The Jewish religious leaders devised rules about leprosy that went beyond what was stated in the Scriptures, making life unnecessarily hard for the victims. For example, rabbinic regulations prohibited anyone from coming within 4 cubits, or about 6 feet (2 m), of a leper. But if a wind was blowing, no one was to come within 100 cubits, or about 150 feet (45 m). Certain Talmudists interpreted the Scriptural requirement that lepers live “outside the camp” to mean that they should be excluded from walled cities. Hence, one rabbi, when he saw a leper within a city, would throw stones at him and say: “Go to your place, and do not defile other people.”
How different was Jesus’ approach! Rather than chasing lepers away, he was willing to touch them—and even heal them.—Matthew 8:3.

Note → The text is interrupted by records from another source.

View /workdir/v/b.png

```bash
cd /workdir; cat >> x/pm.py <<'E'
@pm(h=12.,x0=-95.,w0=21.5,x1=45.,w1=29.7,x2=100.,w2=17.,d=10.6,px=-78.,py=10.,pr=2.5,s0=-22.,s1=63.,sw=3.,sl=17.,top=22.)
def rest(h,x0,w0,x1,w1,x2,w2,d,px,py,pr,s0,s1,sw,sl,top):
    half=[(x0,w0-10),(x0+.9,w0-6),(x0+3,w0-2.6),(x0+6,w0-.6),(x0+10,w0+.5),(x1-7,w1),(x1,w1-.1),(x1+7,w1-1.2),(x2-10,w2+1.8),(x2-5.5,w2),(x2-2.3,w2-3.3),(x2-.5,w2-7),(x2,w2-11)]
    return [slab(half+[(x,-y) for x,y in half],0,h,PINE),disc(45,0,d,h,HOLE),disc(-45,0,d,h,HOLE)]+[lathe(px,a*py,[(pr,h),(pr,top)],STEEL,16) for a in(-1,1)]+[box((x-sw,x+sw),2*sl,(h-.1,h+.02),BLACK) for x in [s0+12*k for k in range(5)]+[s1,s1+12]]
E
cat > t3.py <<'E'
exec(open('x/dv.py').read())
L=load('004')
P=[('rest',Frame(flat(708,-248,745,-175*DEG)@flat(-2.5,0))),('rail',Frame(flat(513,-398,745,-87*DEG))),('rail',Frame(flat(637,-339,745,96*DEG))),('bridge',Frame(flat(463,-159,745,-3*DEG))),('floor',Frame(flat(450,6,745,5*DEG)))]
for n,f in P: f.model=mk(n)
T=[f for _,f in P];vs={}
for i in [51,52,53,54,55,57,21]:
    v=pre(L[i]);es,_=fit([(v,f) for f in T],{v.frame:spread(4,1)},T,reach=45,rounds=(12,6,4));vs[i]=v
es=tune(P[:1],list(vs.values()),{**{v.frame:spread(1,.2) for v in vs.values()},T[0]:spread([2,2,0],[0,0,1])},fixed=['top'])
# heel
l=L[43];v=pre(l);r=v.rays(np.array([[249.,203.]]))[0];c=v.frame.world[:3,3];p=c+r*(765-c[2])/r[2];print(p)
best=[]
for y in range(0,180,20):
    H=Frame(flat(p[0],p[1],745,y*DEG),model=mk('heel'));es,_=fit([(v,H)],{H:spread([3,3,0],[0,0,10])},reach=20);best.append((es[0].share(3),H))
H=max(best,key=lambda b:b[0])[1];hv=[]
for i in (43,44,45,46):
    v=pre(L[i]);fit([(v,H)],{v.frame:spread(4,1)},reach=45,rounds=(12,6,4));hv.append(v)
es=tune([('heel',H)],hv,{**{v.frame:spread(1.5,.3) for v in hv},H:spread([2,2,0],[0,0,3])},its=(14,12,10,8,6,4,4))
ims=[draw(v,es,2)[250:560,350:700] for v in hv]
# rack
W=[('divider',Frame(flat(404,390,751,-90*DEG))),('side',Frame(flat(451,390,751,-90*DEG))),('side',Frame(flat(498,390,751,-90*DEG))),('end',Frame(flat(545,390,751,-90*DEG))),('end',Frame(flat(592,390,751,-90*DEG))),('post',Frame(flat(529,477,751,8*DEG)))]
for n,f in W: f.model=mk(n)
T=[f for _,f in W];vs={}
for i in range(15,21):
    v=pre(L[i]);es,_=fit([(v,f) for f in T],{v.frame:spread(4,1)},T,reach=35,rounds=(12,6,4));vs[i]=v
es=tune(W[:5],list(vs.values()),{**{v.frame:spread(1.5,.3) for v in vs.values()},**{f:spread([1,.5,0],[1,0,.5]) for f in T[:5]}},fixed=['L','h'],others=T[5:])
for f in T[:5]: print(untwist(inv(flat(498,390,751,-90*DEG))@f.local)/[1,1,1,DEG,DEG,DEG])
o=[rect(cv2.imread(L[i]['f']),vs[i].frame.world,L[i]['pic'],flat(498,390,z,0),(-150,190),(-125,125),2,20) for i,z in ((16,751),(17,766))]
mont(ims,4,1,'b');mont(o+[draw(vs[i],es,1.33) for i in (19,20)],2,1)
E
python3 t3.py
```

On what grounds did Jewish religious leaders grant a divorce?
Divorce was a matter of debate among religious leaders in the first century C.E. Hence, on one occasion, some Pharisees challenged Jesus with this question: “Is it lawful for a man to divorce his wife on every sort of grounds?”—Matthew 19:3.
The Mosaic Law permitted a man to divorce his wife if he “found something indecent about her.” (Deuteronomy 24:1) In Jesus’ time, there were two schools of rabbinic thought that held contrasting interpretations of the meaning of that law. Shammai, the more rigorous school, interpreted it to mean that the only valid reason for divorce was “unchastity,” that is, adultery. The School of Hillel, on the other hand, held that a man could legitimately divorce on grounds of any marital discord, no matter how small. According to the latter school, a man could divorce his wife if she so much as spoiled his dinner or if he found another woman whom he considered prettier.